I’m one of those election clerks you’ll encounter on November 6, checking off your name and handing out ballots. (And as you can see, my husband and I are voters.) After the polls close, we clerks stay late to check our records and tally ballots that must be hand-counted. Perhaps a voter’s marks were too faint for the machine to read or perhaps they voted for Mickey Mouse as a write-in. No matter. Every vote counts, and every election is precious because we have the right to vote. Personally, I’d also call it a duty. So, herewith, 7 great voting history listens to get you to the polls on Tuesday, November 6.
I’m starting with two audiobooks about women’s suffrage because I’m a woman, and because my grandmothers did not have the right to vote until ratification of the 19th Amendment in 1920. Elaine Weiss frames her new history of the fight to win the vote, THE WOMAN’S HOUR, around the battle for Tennessee, poised to become the majority needed for ratification.
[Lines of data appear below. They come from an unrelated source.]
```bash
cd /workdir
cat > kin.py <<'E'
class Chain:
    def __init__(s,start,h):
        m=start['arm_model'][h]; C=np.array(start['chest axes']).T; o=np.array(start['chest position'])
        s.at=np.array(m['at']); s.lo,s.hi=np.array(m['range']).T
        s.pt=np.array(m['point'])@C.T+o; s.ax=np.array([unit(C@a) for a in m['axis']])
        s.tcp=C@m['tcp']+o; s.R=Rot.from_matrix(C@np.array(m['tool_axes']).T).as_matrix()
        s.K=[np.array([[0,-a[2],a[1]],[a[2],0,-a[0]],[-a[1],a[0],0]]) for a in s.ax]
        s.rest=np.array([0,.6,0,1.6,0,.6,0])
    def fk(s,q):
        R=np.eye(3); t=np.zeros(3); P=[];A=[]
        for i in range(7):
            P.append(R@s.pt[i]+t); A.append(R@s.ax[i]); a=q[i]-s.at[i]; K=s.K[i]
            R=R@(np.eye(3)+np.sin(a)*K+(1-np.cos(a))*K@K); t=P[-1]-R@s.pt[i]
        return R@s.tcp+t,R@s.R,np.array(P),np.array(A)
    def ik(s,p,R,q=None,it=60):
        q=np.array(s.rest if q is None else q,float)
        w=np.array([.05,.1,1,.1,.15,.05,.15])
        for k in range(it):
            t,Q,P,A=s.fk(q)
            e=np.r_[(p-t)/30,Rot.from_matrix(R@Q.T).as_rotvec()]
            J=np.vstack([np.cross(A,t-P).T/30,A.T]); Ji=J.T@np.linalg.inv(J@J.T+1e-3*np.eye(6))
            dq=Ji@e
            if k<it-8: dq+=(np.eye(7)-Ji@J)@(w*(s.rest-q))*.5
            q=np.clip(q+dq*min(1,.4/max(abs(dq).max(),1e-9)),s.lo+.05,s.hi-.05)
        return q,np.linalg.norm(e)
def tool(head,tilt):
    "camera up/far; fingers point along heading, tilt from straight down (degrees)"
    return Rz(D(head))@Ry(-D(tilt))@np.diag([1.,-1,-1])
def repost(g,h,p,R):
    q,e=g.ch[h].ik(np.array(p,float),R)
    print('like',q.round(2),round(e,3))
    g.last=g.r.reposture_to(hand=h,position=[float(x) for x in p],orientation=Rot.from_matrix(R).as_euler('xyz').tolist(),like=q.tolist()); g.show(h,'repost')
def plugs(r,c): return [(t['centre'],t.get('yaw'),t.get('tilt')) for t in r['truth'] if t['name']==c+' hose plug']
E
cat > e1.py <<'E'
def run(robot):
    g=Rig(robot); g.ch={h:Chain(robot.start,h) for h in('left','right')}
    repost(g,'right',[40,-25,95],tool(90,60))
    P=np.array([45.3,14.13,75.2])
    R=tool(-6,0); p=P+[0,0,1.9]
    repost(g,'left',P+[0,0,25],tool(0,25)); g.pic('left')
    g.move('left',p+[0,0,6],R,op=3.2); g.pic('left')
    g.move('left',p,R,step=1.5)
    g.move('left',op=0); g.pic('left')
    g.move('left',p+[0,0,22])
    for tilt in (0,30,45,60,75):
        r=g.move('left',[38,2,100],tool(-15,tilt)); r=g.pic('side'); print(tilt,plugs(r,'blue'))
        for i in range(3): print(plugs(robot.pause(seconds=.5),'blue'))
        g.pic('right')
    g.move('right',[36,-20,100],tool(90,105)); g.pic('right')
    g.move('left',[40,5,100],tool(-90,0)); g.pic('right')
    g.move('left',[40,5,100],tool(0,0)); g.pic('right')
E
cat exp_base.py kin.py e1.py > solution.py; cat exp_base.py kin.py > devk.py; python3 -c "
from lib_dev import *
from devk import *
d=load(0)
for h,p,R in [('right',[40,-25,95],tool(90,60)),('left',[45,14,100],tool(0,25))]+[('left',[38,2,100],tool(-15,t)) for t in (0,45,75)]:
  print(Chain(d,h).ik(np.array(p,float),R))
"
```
Importantly, she doesn’t shirk from discussing the complex dynamics and pervasive racism among groups for and against the amendment. Tavia Gilbert’s clear narration and audio portraits of opposition activists, politicians, and proponents make this an excellent listen.
Serendipitously, Angela P. Dodson’s 2017 “REMEMBER THE LADIES” offers an added historical perspective on the same topic by examining the movement well before the era of such famous suffragettes as Susan B. Anthony and Elizabeth Cady Stanton. It’s a fascinating and fact-filled listen to which Suzanne Toren’s Earphones Award performance brings a personable, engaging tone.
While the 15th Amendment in 1870 gave male citizens of any race the right to vote, it wasn’t until the Voting Rights Act of 1965 that the majority of African Americans in the South were able to fulfill that right. Russell Freedman’s terrific short history of the era, BECAUSE THEY MARCHED, is movingly read by Rodney Gardiner. It’s a young adult book for everyone.
If you’d like a summary of it all, Michael Waldman’s THE FIGHT TO VOTE is the audiobook for you. It’s a primer on all the ways in which American elections have been manipulated (so many!) and folks have fought for the right to cast a ballot. It’s a head-shaking and inspiring listen, which Joe Barrett’s stirring narration only improves.
Barrett is also the voice of Geoffrey Cowan’s LET THE PEOPLE RULE, an entertaining deep dive into the creation of the primary election system. Yes, I know that primaries now seem to go on forever, but 100 years ago, they didn’t exist, and candidates were chosen at national conventions, often in smoky back rooms. Barrett won an Earphones Award for his outstanding ability to keep all the real-life characters straight and have them, including the irrepressible Teddy Roosevelt, jump off the proverbial page.
Finally, two audiobooks to bring you hope in a time when politics and elections feel so divisive: Jon Meacham’s THE SOUL OF AMERICA offers the comfort of history to encourage us to breathe deep and stay calm. Very well read by Fred Sanders, with Meacham reading his own foreword, the book examines all that the country has survived, including voter-exclusion, to share the good news that because “we have come through such darkness before,” we will make it.
And once you know that we’ll survive, let’s celebrate the new 20th anniversary edition of Marianne Williamson’s HEALING THE SOUL OF AMERICA, read by the author. Thoroughly updated, it’s a call by the spiritual writer for all of us to become involved in the political system and thereby make it once again by the people and for the people. Amen. See you at the polls November 6.